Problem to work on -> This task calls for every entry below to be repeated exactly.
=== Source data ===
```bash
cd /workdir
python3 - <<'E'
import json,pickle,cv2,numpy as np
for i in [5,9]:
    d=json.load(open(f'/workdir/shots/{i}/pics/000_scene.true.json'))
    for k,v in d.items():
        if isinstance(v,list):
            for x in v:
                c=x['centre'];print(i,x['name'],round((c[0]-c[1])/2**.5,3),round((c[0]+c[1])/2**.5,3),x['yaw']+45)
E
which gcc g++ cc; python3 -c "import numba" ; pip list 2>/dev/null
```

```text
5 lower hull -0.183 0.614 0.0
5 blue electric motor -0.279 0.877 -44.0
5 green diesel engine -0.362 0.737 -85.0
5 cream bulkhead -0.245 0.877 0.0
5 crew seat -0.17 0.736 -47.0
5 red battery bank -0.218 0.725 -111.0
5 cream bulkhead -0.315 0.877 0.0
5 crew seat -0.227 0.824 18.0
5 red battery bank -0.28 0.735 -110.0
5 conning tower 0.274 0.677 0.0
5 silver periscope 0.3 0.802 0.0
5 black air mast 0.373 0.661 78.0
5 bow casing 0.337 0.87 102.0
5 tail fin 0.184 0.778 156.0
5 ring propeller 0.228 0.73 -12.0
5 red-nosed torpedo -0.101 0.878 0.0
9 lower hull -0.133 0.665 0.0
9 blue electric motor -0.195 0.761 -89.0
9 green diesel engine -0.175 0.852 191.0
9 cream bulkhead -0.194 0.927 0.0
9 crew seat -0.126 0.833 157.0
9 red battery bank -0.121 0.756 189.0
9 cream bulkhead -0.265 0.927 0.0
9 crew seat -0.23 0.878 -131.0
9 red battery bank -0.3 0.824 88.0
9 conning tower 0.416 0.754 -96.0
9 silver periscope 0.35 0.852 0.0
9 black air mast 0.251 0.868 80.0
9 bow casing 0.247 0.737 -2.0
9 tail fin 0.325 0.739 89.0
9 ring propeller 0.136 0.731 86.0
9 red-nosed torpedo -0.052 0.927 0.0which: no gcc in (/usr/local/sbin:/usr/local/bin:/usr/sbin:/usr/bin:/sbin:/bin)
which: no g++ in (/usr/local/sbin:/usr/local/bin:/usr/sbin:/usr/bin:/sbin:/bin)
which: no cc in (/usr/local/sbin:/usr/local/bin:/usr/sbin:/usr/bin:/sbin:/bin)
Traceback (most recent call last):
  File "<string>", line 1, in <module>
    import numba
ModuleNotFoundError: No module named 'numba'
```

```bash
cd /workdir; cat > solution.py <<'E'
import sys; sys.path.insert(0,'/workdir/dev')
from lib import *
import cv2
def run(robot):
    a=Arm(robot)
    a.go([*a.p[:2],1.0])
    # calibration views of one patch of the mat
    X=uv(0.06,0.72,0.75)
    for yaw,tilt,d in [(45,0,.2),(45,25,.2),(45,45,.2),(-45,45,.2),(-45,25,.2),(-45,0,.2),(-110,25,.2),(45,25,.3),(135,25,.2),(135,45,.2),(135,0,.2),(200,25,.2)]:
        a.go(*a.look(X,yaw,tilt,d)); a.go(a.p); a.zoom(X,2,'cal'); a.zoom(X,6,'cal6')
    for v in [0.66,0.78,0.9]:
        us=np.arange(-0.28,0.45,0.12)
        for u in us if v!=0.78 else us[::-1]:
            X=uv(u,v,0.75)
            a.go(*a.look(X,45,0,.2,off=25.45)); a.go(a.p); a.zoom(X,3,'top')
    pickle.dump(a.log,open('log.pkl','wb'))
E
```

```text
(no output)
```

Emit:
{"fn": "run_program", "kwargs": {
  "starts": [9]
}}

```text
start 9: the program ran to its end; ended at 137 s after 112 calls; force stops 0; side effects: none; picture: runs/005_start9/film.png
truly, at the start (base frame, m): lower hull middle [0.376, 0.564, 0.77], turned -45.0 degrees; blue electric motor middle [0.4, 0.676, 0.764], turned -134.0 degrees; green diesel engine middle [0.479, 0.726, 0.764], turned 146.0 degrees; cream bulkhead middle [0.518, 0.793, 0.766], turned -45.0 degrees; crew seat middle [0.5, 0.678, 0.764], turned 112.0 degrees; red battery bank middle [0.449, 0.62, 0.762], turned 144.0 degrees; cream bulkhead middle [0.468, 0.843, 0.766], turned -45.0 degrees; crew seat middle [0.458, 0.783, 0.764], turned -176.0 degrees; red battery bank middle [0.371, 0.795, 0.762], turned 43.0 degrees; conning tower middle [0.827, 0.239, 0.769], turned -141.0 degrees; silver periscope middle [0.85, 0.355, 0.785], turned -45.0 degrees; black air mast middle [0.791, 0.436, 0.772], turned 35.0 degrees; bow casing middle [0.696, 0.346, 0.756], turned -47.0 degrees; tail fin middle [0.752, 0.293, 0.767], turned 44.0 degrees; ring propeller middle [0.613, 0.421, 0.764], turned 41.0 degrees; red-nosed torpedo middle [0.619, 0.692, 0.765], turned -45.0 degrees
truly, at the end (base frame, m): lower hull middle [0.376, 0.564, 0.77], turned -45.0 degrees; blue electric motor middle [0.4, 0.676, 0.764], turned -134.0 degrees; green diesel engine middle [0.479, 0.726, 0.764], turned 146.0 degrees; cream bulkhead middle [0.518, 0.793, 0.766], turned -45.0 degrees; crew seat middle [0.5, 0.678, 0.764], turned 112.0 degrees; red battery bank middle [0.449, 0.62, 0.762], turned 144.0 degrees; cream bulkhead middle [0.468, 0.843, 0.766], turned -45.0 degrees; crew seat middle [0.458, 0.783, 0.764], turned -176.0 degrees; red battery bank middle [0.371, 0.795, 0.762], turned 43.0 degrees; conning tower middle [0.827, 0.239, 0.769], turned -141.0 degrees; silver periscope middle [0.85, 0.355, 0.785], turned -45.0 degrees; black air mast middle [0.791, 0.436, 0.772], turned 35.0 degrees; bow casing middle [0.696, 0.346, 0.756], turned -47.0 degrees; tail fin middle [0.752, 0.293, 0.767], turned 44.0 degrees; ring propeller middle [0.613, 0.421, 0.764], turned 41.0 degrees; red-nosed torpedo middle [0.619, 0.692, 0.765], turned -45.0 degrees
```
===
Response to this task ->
```bash
cd /workdir
python3 - <<'E'
import json,pickle,cv2,numpy as np
for i in [5,9]:
    d=json.load(open(f'/workdir/shots/{i}/pics/000_scene.true.json'))
    for k,v in d.items():
        if isinstance(v,list):
            for x in v:
                c=x['centre'];print(i,x['name'],round((c[0]-c[1])/2**.5,3),round((c[0]+c[1])/2**.5,3),x['yaw']+45)
E
which gcc g++ cc; python3 -c "import numba" ; pip list 2>/dev/null
```

```text
5 lower hull -0.183 0.614 0.0
5 blue electric motor -0.279 0.877 -44.0
5 green diesel engine -0.362 0.737 -85.0
5 cream bulkhead -0.245 0.877 0.0
5 crew seat -0.17 0.736 -47.0
5 red battery bank -0.218 0.725 -111.0
5 cream bulkhead -0.315 0.877 0.0
5 crew seat -0.227 0.824 18.0
5 red battery bank -0.28 0.735 -110.0
5 conning tower 0.274 0.677 0.0
5 silver periscope 0.3 0.802 0.0
5 black air mast 0.373 0.661 78.0
5 bow casing 0.337 0.87 102.0
5 tail fin 0.184 0.778 156.0
5 ring propeller 0.228 0.73 -12.0
5 red-nosed torpedo -0.101 0.878 0.0
9 lower hull -0.133 0.665 0.0
9 blue electric motor -0.195 0.761 -89.0
9 green diesel engine -0.175 0.852 191.0
9 cream bulkhead -0.194 0.927 0.0
9 crew seat -0.126 0.833 157.0
9 red battery bank -0.121 0.756 189.0
9 cream bulkhead -0.265 0.927 0.0
9 crew seat -0.23 0.878 -131.0
9 red battery bank -0.3 0.824 88.0
9 conning tower 0.416 0.754 -96.0
9 silver periscope 0.35 0.852 0.0
9 black air mast 0.251 0.868 80.0
9 bow casing 0.247 0.737 -2.0
9 tail fin 0.325 0.739 89.0
9 ring propeller 0.136 0.731 86.0
9 red-nosed torpedo -0.052 0.927 0.0which: no gcc in (/usr/local/sbin:/usr/local/bin:/usr/sbin:/usr/bin:/sbin:/bin)
which: no g++ in (/usr/local/sbin:/usr/local/bin:/usr/sbin:/usr/bin:/sbin:/bin)
which: no cc in (/usr/local/sbin:/usr/local/bin:/usr/sbin:/usr/bin:/sbin:/bin)
Traceback (most recent call last):
  File "<string>", line 1, in <module>
    import numba
ModuleNotFoundError: No module named 'numba'
```

```bash
cd /workdir; cat > solution.py <<'E'
import sys; sys.path.insert(0,'/workdir/dev')
from lib import *
import cv2
def run(robot):
    a=Arm(robot)
    a.go([*a.p[:2],1.0])
    # calibration views of one patch of the mat
    X=uv(0.06,0.72,0.75)
    for yaw,tilt,d in [(45,0,.2),(45,25,.2),(45,45,.2),(-45,45,.2),(-45,25,.2),(-45,0,.2),(-110,25,.2),(45,25,.3),(135,25,.2),(135,45,.2),(135,0,.2),(200,25,.2)]:
        a.go(*a.look(X,yaw,tilt,d)); a.go(a.p); a.zoom(X,2,'cal'); a.zoom(X,6,'cal6')
    for v in [0.66,0.78,0.9]:
        us=np.arange(-0.28,0.45,0.12)
        for u in us if v!=0.78 else us[::-1]:
            X=uv(u,v,0.75)
            a.go(*a.look(X,45,0,.2,off=25.45)); a.go(a.p); a.zoom(X,3,'top')
    pickle.dump(a.log,open('log.pkl','wb'))
E
```

```text
(no output)
```

Emit:
{"fn": "run_program", "kwargs": {
  "starts": [9]
}}

```text
start 9: the program ran to its end; ended at 137 s after 112 calls; force stops 0; side effects: none; picture: runs/005_start9/film.png
truly, at the start (base frame, m): lower hull middle [0.376, 0.564, 0.77], turned -45.0 degrees; blue electric motor middle [0.4, 0.676, 0.764], turned -134.0 degrees; green diesel engine middle [0.479, 0.726, 0.764], turned 146.0 degrees; cream bulkhead middle [0.518, 0.793, 0.766], turned -45.0 degrees; crew seat middle [0.5, 0.678, 0.764], turned 112.0 degrees; red battery bank middle [0.449, 0.62, 0.762], turned 144.0 degrees; cream bulkhead middle [0.468, 0.843, 0.766], turned -45.0 degrees; crew seat middle [0.458, 0.783, 0.764], turned -176.0 degrees; red battery bank middle [0.371, 0.795, 0.762], turned 43.0 degrees; conning tower middle [0.827, 0.239, 0.769], turned -141.0 degrees; silver periscope middle [0.85, 0.355, 0.785], turned -45.0 degrees; black air mast middle [0.791, 0.436, 0.772], turned 35.0 degrees; bow casing middle [0.696, 0.346, 0.756], turned -47.0 degrees; tail fin middle [0.752, 0.293, 0.767], turned 44.0 degrees; ring propeller middle [0.613, 0.421, 0.764], turned 41.0 degrees; red-nosed torpedo middle [0.619, 0.692, 0.765], turned -45.0 degrees
truly, at the end (base frame, m): lower hull middle [0.376, 0.564, 0.77], turned -45.0 degrees; blue electric motor middle [0.4, 0.676, 0.764], turned -134.0 degrees; green diesel engine middle [0.479, 0.726, 0.764], turned 146.0 degrees; cream bulkhead middle [0.518, 0.793, 0.766], turned -45.0 degrees; crew seat middle [0.5, 0.678, 0.764], turned 112.0 degrees; red battery bank middle [0.449, 0.62, 0.762], turned 144.0 degrees; cream bulkhead middle [0.468, 0.843, 0.766], turned -45.0 degrees; crew seat middle [0.458, 0.783, 0.764], turned -176.0 degrees; red battery bank middle [0.371, 0.795, 0.762], turned 43.0 degrees; conning tower middle [0.827, 0.239, 0.769], turned -141.0 degrees; silver periscope middle [0.85, 0.355, 0.785], turned -45.0 degrees; black air mast middle [0.791, 0.436, 0.772], turned 35.0 degrees; bow casing middle [0.696, 0.346, 0.756], turned -47.0 degrees; tail fin middle [0.752, 0.293, 0.767], turned 44.0 degrees; ring propeller middle [0.613, 0.421, 0.764], turned 41.0 degrees; red-nosed torpedo middle [0.619, 0.692, 0.765], turned -45.0 degrees
```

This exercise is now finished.